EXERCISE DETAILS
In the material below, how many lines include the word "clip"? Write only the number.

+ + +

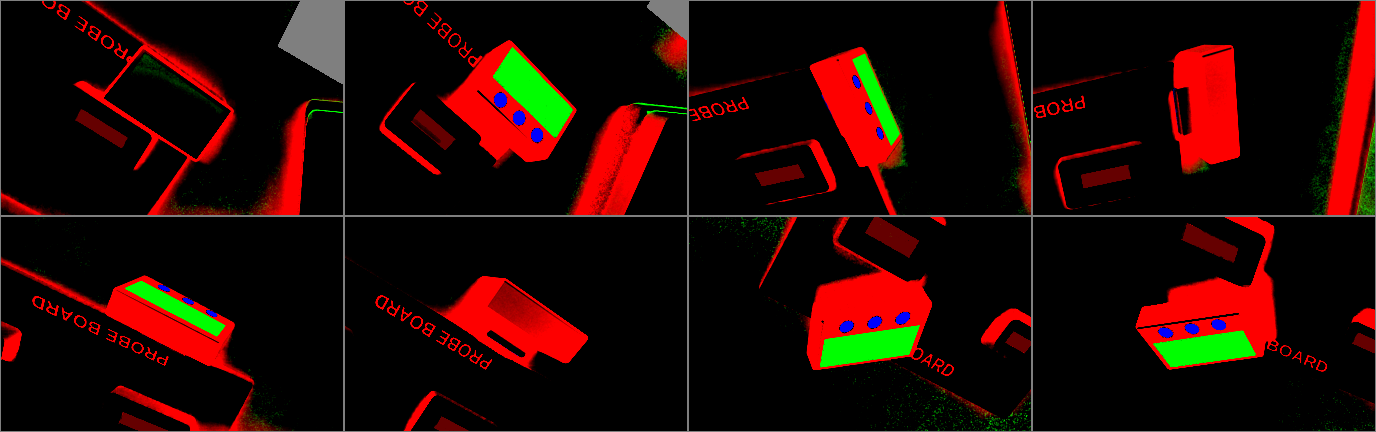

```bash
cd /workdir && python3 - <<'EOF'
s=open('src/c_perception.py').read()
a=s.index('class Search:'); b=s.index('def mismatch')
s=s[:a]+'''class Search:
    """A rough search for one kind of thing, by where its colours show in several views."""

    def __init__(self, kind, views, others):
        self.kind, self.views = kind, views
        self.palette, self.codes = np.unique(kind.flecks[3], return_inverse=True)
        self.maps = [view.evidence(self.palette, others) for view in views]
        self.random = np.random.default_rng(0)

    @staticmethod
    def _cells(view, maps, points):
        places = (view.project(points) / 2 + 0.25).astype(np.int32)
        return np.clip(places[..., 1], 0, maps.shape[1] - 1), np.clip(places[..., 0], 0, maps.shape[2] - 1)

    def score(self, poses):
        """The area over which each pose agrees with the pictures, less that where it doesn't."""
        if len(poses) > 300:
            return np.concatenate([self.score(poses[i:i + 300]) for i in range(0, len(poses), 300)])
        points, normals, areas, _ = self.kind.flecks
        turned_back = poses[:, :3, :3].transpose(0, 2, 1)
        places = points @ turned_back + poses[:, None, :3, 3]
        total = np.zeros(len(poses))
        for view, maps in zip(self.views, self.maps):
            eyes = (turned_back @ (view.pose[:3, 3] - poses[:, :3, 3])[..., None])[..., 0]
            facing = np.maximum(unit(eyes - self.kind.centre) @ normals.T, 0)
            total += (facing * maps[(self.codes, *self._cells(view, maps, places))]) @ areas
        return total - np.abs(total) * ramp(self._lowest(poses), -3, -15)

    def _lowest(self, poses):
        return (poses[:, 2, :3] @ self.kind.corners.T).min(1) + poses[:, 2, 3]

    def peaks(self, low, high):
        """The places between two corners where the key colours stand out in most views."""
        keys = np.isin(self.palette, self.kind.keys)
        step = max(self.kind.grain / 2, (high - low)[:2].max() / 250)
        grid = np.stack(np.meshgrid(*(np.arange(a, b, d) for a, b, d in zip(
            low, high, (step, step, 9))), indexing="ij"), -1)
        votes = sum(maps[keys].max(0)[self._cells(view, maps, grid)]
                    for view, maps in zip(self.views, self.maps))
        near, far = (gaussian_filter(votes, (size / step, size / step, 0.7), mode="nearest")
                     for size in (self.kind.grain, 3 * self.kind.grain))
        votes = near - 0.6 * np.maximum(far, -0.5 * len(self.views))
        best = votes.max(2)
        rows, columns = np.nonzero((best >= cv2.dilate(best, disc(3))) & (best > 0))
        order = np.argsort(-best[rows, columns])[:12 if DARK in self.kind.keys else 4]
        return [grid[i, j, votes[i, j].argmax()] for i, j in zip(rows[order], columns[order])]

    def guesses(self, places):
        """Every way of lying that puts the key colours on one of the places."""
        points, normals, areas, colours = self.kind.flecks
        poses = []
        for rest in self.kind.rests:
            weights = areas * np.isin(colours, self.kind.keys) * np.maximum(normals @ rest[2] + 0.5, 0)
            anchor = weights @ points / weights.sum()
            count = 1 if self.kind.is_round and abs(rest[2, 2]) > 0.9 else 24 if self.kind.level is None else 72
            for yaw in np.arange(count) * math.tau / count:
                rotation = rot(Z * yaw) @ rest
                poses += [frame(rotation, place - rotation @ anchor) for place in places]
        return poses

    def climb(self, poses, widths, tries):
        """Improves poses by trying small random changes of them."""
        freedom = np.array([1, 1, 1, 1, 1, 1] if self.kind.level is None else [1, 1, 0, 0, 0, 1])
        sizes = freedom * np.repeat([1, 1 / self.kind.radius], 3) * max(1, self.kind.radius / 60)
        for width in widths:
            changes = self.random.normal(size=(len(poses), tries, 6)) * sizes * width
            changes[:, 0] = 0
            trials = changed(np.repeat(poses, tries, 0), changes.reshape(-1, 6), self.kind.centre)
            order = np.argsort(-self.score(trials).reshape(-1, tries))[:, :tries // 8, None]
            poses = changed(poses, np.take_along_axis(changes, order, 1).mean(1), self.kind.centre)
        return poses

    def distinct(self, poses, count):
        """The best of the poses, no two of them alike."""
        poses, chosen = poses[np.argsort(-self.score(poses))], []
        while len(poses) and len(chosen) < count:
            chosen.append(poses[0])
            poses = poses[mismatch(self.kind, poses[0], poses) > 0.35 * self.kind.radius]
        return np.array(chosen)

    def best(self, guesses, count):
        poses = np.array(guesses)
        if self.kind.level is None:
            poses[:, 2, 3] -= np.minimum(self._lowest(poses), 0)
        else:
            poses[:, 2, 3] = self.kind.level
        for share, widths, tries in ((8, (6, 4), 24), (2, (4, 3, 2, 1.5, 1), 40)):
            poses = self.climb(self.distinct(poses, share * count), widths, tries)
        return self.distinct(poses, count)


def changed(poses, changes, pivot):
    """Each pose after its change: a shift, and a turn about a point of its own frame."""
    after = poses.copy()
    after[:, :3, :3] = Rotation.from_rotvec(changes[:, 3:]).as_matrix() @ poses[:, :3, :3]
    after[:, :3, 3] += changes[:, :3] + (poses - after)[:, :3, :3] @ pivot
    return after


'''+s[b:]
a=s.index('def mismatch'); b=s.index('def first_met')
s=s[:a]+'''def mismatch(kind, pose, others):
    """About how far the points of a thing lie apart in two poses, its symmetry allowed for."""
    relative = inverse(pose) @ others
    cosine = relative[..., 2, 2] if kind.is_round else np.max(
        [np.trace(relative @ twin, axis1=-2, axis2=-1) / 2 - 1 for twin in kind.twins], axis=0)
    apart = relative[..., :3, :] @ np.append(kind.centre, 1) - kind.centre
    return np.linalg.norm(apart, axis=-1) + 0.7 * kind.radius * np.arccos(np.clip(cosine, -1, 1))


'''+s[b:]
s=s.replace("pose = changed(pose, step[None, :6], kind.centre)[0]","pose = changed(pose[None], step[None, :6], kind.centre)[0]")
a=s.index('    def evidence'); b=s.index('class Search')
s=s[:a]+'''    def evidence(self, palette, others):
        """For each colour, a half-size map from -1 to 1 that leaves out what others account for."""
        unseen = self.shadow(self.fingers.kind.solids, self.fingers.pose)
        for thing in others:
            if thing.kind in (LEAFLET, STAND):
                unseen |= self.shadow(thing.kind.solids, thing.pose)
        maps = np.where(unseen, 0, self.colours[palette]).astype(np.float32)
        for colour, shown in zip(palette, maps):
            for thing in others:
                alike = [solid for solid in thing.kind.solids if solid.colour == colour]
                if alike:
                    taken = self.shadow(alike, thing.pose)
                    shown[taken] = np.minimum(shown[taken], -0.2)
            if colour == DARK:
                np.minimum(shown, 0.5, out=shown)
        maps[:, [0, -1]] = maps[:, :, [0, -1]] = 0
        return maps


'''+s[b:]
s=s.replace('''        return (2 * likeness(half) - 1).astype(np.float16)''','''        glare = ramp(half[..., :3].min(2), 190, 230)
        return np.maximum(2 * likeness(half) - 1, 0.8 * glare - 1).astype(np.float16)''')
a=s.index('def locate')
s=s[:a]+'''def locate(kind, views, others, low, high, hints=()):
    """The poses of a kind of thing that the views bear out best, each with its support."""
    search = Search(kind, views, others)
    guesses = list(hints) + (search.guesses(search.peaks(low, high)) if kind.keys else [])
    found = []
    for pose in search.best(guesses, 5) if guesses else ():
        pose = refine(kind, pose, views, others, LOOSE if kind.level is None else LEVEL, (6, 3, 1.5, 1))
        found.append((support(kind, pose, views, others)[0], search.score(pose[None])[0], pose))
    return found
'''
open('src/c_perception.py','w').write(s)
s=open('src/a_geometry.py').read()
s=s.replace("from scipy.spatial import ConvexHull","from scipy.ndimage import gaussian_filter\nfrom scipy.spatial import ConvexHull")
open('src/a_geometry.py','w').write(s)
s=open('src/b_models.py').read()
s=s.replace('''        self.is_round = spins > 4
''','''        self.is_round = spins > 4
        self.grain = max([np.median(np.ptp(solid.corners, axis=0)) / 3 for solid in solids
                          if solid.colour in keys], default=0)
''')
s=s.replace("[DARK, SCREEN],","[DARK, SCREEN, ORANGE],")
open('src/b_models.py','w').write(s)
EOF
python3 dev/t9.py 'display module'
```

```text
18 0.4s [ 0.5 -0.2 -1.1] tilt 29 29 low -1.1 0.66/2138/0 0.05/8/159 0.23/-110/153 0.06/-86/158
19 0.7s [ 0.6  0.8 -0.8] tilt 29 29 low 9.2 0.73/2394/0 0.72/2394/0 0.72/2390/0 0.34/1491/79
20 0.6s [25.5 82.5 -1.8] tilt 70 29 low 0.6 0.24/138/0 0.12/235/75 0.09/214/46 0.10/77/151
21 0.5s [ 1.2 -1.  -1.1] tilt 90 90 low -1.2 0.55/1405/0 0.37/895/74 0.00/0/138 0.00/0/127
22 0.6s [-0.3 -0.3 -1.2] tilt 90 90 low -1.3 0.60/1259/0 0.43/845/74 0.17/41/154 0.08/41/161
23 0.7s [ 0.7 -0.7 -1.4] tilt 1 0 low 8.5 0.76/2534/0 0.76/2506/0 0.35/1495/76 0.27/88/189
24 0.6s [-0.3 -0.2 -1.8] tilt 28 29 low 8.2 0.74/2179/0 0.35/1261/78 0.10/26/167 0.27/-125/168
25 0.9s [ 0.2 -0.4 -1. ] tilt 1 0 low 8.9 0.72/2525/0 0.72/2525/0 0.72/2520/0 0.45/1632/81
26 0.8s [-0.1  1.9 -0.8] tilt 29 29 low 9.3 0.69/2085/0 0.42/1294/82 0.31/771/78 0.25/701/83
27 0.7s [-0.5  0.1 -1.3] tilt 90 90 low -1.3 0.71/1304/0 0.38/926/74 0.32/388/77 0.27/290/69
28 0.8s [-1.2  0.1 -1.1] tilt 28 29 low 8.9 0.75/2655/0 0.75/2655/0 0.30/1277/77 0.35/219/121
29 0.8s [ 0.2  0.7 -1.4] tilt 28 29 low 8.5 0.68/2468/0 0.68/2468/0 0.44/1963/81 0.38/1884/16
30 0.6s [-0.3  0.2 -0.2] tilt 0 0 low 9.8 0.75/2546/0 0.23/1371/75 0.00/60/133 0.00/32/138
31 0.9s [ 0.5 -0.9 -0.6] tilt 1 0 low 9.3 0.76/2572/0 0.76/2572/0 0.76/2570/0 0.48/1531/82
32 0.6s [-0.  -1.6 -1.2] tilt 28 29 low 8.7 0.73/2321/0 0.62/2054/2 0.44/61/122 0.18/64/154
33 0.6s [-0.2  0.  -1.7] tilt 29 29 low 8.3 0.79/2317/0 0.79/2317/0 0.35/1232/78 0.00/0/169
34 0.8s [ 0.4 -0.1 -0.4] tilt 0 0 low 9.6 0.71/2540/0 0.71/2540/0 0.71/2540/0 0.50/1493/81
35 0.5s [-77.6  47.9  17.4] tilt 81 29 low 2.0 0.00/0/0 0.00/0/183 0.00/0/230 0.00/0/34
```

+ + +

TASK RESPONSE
2